Could taking Viagra come with an extra advantage?

This transcript has been edited for clarity.

Welcome to Impact factor, your weekly dose of comments on a new medical study. I’m Dr. F. Perry Wilson, from the Yale School of Medicine.

Okay, let’s get something out of the way. This week, we’re talking about drugs for erectile dysfunction (ED) and long-term mortality, thanks to this study, which appear in the Journal of the American College of Cardiology.

I know, you think I’m going to be immature about it – jokes, puns, that kind of thing. Well, I’m sorry to disappoint you, but this is a serious comment about serious study.

Briefly, the researchers found a different channel between men treated with phosphodiesterase-5 (PDE5) inhibitors, such as Viagra, and those treated with alprostadil.

OK sorry. I’m done now.

The background here is that it has long been established that ED is associated with poor cardiovascular outcomes, probably because it is a substitute for vascular disease. Previous studies of men with erectile dysfunction found that those who received PDE5 inhibitors had lower rates of poor results than men who did not receive these drugs. But comparing men who receive ED prescriptions with those who don’t can be prejudiced. The men who receive these recipes are healthy enough for sexual activity, for example.

A better control group may be men with erectile dysfunction receiving another type of treatment, such as alprostadil, which is applied locally (via injection, cream or urethral suppository).

The study comes from Sweden, home to an excellent pharmacoepidemiology, thanks to its national health database that includes a large amount of data on the state of health, medicines and results of everyone in the country.

The researchers identified about 240,000 Swedish men who had a previous myocardial infarction or revascularization. Of that group, about 20,000 were receiving ED medication – mainly PDE5 inhibitors, but enough with alprostadil to do the analysis.


Top line results: Men taking PDE5 inhibitors for ED were much less likely to have myocardial infarction, coronary revascularization or heart failure than those taking alprostadil. In fact, over up to 15 years of follow-up, 14% of men died from any cause in the PDE5 group compared to 26% in the alprostadil group.


Of course, when you see results like that, you immediately think about confusing. Who are these men who use injections when there is a pill on the market that has the same effect? You can see here that the populations were dramatically different. Men taking alprostadil were more likely to have diabetes, COPD, stroke and active cancer, and were basically more ill in any way that the researchers could measure.


Adjusting for all of these factors dramatically mitigated the observed benefit of PDE5 inhibitors – but did not eliminate it. The class was still associated with lower rates of cardiovascular and all-cause mortality.


My gut [reaction] is to interpret studies like this in a conservative way. The dramatic differences observed in the baseline characteristics in the two study groups suggest that there are quite dramatic differences not observed that could not be explained by statistics. The authors had no data on smoking or body mass index, for example.

They did their best with what they had, showing that there was something like a dose-response effect here, with men filling in most The prescriptions for the PDE5 inhibitor are less risky than those that filled it less. And, of course, there really is biological plausibility for that purpose; remember that PDE5s were initially developed to be antihypertensive and anti-anginal drugs. The effect on ED was a happy accident or perhaps the result of a pharmaceutical executive finding a magic lamp.

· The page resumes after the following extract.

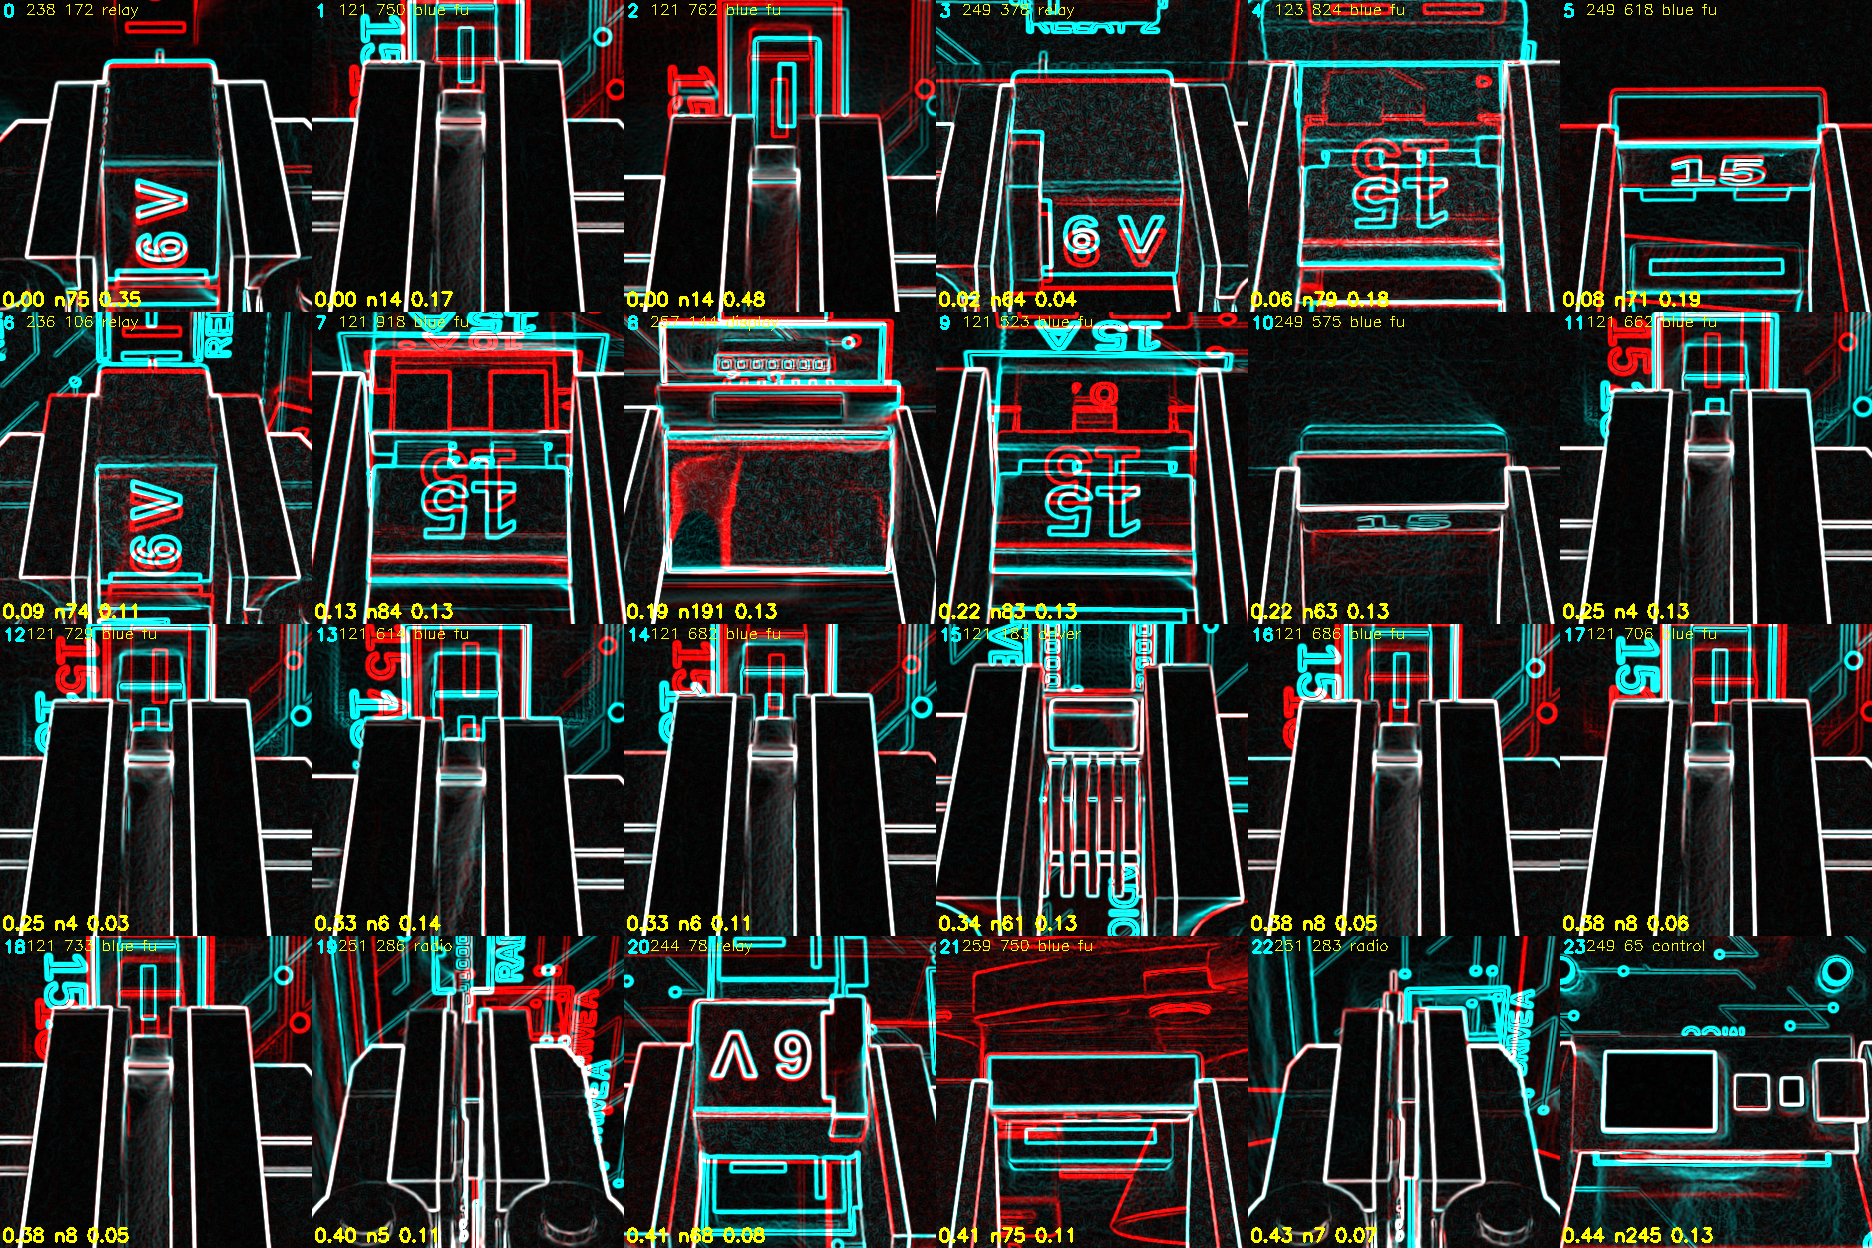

And there are others, ahem, mechanisms why these drugs can improve long-term results. Without data on sexual activity, we cannot separate the pharmacological effects of these drugs on blood vessels from their effects on, say, lifestyle. Perhaps these men had more to live for. Several studies – yes, observational ones – have suggested that more sexual activity is associated with longer life.

You would need a randomized trial to separate all of this, one that I am sure will have no problems with recruitment. In the meantime, the data we have seems to suggest that, with PDE5 inhibitors, you may be getting more than you expected. Just remember, if your life spans more than 4 hours, call your doctor.

F. Perry Wilson, MD, MSCE, is an associate professor of medicine and director of the Yale Clinical and Translational Research Accelerator. His scientific communication work can be found on the Huffington Post, on the NPR and here on Medscape. He tweets @fperrywilson and hosts a repository of your communication work at www.methodsman.com.